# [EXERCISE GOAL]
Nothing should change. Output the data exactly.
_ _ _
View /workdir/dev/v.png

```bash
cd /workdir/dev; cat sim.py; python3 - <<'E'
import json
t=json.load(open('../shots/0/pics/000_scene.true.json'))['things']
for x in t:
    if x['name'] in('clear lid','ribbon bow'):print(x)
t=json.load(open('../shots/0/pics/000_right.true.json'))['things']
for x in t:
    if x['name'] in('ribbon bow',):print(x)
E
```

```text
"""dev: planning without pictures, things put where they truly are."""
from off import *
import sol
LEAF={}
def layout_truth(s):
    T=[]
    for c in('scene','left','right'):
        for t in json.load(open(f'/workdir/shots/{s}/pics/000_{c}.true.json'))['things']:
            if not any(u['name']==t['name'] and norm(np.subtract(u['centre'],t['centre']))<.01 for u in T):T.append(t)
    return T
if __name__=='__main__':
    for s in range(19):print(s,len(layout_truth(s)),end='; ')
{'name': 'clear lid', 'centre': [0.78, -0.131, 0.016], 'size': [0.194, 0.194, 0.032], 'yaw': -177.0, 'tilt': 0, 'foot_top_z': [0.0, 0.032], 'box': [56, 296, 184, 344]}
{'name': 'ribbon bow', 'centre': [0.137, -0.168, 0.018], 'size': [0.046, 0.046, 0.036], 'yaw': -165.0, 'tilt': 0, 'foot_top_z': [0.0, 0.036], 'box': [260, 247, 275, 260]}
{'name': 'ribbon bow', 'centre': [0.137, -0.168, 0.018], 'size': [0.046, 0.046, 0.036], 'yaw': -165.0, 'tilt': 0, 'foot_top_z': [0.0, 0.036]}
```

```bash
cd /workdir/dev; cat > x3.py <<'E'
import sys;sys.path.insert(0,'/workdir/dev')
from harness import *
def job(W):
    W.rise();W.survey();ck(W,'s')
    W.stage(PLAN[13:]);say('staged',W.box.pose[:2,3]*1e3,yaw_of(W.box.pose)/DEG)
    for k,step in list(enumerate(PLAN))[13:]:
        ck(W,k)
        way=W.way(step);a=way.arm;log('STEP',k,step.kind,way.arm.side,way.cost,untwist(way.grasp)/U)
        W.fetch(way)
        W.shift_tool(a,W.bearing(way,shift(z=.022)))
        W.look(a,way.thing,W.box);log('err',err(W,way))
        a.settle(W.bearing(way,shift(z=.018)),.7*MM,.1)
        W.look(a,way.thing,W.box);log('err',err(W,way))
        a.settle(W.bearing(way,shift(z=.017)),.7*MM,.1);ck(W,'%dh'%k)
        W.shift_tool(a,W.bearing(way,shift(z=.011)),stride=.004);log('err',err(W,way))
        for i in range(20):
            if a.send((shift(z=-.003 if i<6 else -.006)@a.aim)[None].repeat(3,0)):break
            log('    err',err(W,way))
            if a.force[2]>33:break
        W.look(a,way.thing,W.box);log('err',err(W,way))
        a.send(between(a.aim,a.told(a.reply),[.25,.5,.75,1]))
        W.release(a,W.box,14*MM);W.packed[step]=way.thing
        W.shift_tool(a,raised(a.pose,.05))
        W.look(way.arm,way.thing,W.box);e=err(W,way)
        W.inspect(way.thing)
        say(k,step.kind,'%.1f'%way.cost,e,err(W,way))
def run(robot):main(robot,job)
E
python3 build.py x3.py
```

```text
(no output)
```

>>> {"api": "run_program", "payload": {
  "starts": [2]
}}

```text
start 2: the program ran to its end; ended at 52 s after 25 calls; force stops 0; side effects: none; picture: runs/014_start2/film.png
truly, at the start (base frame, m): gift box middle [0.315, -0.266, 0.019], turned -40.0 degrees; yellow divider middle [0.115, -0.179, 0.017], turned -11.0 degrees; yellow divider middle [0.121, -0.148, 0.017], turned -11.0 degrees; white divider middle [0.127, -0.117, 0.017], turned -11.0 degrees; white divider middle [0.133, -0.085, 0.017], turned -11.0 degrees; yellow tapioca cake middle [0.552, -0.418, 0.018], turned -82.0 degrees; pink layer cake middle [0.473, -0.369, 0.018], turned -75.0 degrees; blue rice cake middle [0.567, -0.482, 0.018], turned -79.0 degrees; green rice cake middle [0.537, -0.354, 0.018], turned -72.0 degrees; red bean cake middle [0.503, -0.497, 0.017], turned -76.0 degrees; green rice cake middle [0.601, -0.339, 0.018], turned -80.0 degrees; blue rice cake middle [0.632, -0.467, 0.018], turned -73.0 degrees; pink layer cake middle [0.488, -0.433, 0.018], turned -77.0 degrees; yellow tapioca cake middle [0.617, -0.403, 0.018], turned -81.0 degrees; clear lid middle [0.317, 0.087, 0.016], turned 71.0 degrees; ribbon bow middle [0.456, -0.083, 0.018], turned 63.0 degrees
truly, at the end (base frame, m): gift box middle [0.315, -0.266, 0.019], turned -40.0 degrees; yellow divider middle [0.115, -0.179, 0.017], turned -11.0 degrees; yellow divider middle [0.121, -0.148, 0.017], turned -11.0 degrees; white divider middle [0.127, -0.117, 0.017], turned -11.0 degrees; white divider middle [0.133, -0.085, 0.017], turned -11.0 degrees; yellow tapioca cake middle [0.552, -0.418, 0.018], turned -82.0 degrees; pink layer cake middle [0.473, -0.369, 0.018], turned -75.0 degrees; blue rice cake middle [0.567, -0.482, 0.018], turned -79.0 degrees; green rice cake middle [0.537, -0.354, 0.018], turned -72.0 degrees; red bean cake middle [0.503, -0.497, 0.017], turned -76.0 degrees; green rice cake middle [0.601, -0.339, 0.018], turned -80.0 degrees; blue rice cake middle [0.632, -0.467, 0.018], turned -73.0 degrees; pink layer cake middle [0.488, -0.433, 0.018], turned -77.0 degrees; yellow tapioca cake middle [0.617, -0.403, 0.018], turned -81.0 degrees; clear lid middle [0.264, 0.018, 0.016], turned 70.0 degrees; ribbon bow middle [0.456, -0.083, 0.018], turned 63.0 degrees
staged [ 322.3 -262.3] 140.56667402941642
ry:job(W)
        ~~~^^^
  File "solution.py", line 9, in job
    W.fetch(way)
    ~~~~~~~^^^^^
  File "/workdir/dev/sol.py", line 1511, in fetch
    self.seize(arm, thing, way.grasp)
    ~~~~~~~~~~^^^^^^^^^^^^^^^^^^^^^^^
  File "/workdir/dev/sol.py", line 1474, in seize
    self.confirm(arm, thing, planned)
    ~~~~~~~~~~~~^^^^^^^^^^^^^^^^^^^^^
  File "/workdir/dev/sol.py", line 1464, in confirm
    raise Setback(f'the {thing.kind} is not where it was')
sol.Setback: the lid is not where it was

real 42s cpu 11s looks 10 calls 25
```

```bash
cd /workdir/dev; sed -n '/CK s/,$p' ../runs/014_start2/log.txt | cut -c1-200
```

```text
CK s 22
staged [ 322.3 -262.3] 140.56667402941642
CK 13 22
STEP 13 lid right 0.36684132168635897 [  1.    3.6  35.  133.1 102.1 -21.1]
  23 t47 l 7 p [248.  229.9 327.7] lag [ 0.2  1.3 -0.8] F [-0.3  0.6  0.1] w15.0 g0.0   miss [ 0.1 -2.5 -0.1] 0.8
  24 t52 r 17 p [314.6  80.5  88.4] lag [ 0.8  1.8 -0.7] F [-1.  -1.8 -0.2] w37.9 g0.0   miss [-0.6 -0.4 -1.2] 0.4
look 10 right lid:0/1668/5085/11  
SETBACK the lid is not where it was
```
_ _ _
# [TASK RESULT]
View /workdir/dev/v.png

```bash
cd /workdir/dev; cat sim.py; python3 - <<'E'
import json
t=json.load(open('../shots/0/pics/000_scene.true.json'))['things']
for x in t:
    if x['name'] in('clear lid','ribbon bow'):print(x)
t=json.load(open('../shots/0/pics/000_right.true.json'))['things']
for x in t:
    if x['name'] in('ribbon bow',):print(x)
E
```

```text
"""dev: planning without pictures, things put where they truly are."""
from off import *
import sol
LEAF={}
def layout_truth(s):
    T=[]
    for c in('scene','left','right'):
        for t in json.load(open(f'/workdir/shots/{s}/pics/000_{c}.true.json'))['things']:
            if not any(u['name']==t['name'] and norm(np.subtract(u['centre'],t['centre']))<.01 for u in T):T.append(t)
    return T
if __name__=='__main__':
    for s in range(19):print(s,len(layout_truth(s)),end='; ')
{'name': 'clear lid', 'centre': [0.78, -0.131, 0.016], 'size': [0.194, 0.194, 0.032], 'yaw': -177.0, 'tilt': 0, 'foot_top_z': [0.0, 0.032], 'box': [56, 296, 184, 344]}
{'name': 'ribbon bow', 'centre': [0.137, -0.168, 0.018], 'size': [0.046, 0.046, 0.036], 'yaw': -165.0, 'tilt': 0, 'foot_top_z': [0.0, 0.036], 'box': [260, 247, 275, 260]}
{'name': 'ribbon bow', 'centre': [0.137, -0.168, 0.018], 'size': [0.046, 0.046, 0.036], 'yaw': -165.0, 'tilt': 0, 'foot_top_z': [0.0, 0.036]}
```

```bash
cd /workdir/dev; cat > x3.py <<'E'
import sys;sys.path.insert(0,'/workdir/dev')
from harness import *
def job(W):
    W.rise();W.survey();ck(W,'s')
    W.stage(PLAN[13:]);say('staged',W.box.pose[:2,3]*1e3,yaw_of(W.box.pose)/DEG)
    for k,step in list(enumerate(PLAN))[13:]:
        ck(W,k)
        way=W.way(step);a=way.arm;log('STEP',k,step.kind,way.arm.side,way.cost,untwist(way.grasp)/U)
        W.fetch(way)
        W.shift_tool(a,W.bearing(way,shift(z=.022)))
        W.look(a,way.thing,W.box);log('err',err(W,way))
        a.settle(W.bearing(way,shift(z=.018)),.7*MM,.1)
        W.look(a,way.thing,W.box);log('err',err(W,way))
        a.settle(W.bearing(way,shift(z=.017)),.7*MM,.1);ck(W,'%dh'%k)
        W.shift_tool(a,W.bearing(way,shift(z=.011)),stride=.004);log('err',err(W,way))
        for i in range(20):
            if a.send((shift(z=-.003 if i<6 else -.006)@a.aim)[None].repeat(3,0)):break
            log('    err',err(W,way))
            if a.force[2]>33:break
        W.look(a,way.thing,W.box);log('err',err(W,way))
        a.send(between(a.aim,a.told(a.reply),[.25,.5,.75,1]))
        W.release(a,W.box,14*MM);W.packed[step]=way.thing
        W.shift_tool(a,raised(a.pose,.05))
        W.look(way.arm,way.thing,W.box);e=err(W,way)
        W.inspect(way.thing)
        say(k,step.kind,'%.1f'%way.cost,e,err(W,way))
def run(robot):main(robot,job)
E
python3 build.py x3.py
```

```text
(no output)
```

>>> {"api": "run_program", "payload": {
  "starts": [2]
}}

```text
start 2: the program ran to its end; ended at 52 s after 25 calls; force stops 0; side effects: none; picture: runs/014_start2/film.png
truly, at the start (base frame, m): gift box middle [0.315, -0.266, 0.019], turned -40.0 degrees; yellow divider middle [0.115, -0.179, 0.017], turned -11.0 degrees; yellow divider middle [0.121, -0.148, 0.017], turned -11.0 degrees; white divider middle [0.127, -0.117, 0.017], turned -11.0 degrees; white divider middle [0.133, -0.085, 0.017], turned -11.0 degrees; yellow tapioca cake middle [0.552, -0.418, 0.018], turned -82.0 degrees; pink layer cake middle [0.473, -0.369, 0.018], turned -75.0 degrees; blue rice cake middle [0.567, -0.482, 0.018], turned -79.0 degrees; green rice cake middle [0.537, -0.354, 0.018], turned -72.0 degrees; red bean cake middle [0.503, -0.497, 0.017], turned -76.0 degrees; green rice cake middle [0.601, -0.339, 0.018], turned -80.0 degrees; blue rice cake middle [0.632, -0.467, 0.018], turned -73.0 degrees; pink layer cake middle [0.488, -0.433, 0.018], turned -77.0 degrees; yellow tapioca cake middle [0.617, -0.403, 0.018], turned -81.0 degrees; clear lid middle [0.317, 0.087, 0.016], turned 71.0 degrees; ribbon bow middle [0.456, -0.083, 0.018], turned 63.0 degrees
truly, at the end (base frame, m): gift box middle [0.315, -0.266, 0.019], turned -40.0 degrees; yellow divider middle [0.115, -0.179, 0.017], turned -11.0 degrees; yellow divider middle [0.121, -0.148, 0.017], turned -11.0 degrees; white divider middle [0.127, -0.117, 0.017], turned -11.0 degrees; white divider middle [0.133, -0.085, 0.017], turned -11.0 degrees; yellow tapioca cake middle [0.552, -0.418, 0.018], turned -82.0 degrees; pink layer cake middle [0.473, -0.369, 0.018], turned -75.0 degrees; blue rice cake middle [0.567, -0.482, 0.018], turned -79.0 degrees; green rice cake middle [0.537, -0.354, 0.018], turned -72.0 degrees; red bean cake middle [0.503, -0.497, 0.017], turned -76.0 degrees; green rice cake middle [0.601, -0.339, 0.018], turned -80.0 degrees; blue rice cake middle [0.632, -0.467, 0.018], turned -73.0 degrees; pink layer cake middle [0.488, -0.433, 0.018], turned -77.0 degrees; yellow tapioca cake middle [0.617, -0.403, 0.018], turned -81.0 degrees; clear lid middle [0.264, 0.018, 0.016], turned 70.0 degrees; ribbon bow middle [0.456, -0.083, 0.018], turned 63.0 degrees
staged [ 322.3 -262.3] 140.56667402941642
ry:job(W)
        ~~~^^^
  File "solution.py", line 9, in job
    W.fetch(way)
    ~~~~~~~^^^^^
  File "/workdir/dev/sol.py", line 1511, in fetch
    self.seize(arm, thing, way.grasp)
    ~~~~~~~~~~^^^^^^^^^^^^^^^^^^^^^^^
  File "/workdir/dev/sol.py", line 1474, in seize
    self.confirm(arm, thing, planned)
    ~~~~~~~~~~~~^^^^^^^^^^^^^^^^^^^^^
  File "/workdir/dev/sol.py", line 1464, in confirm
    raise Setback(f'the {thing.kind} is not where it was')
sol.Setback: the lid is not where it was

real 42s cpu 11s looks 10 calls 25
```

```bash
cd /workdir/dev; sed -n '/CK s/,$p' ../runs/014_start2/log.txt | cut -c1-200
```

```text
CK s 22
staged [ 322.3 -262.3] 140.56667402941642
CK 13 22
STEP 13 lid right 0.36684132168635897 [  1.    3.6  35.  133.1 102.1 -21.1]
  23 t47 l 7 p [248.  229.9 327.7] lag [ 0.2  1.3 -0.8] F [-0.3  0.6  0.1] w15.0 g0.0   miss [ 0.1 -2.5 -0.1] 0.8
  24 t52 r 17 p [314.6  80.5  88.4] lag [ 0.8  1.8 -0.7] F [-1.  -1.8 -0.2] w37.9 g0.0   miss [-0.6 -0.4 -1.2] 0.4
look 10 right lid:0/1668/5085/11  
SETBACK the lid is not where it was
```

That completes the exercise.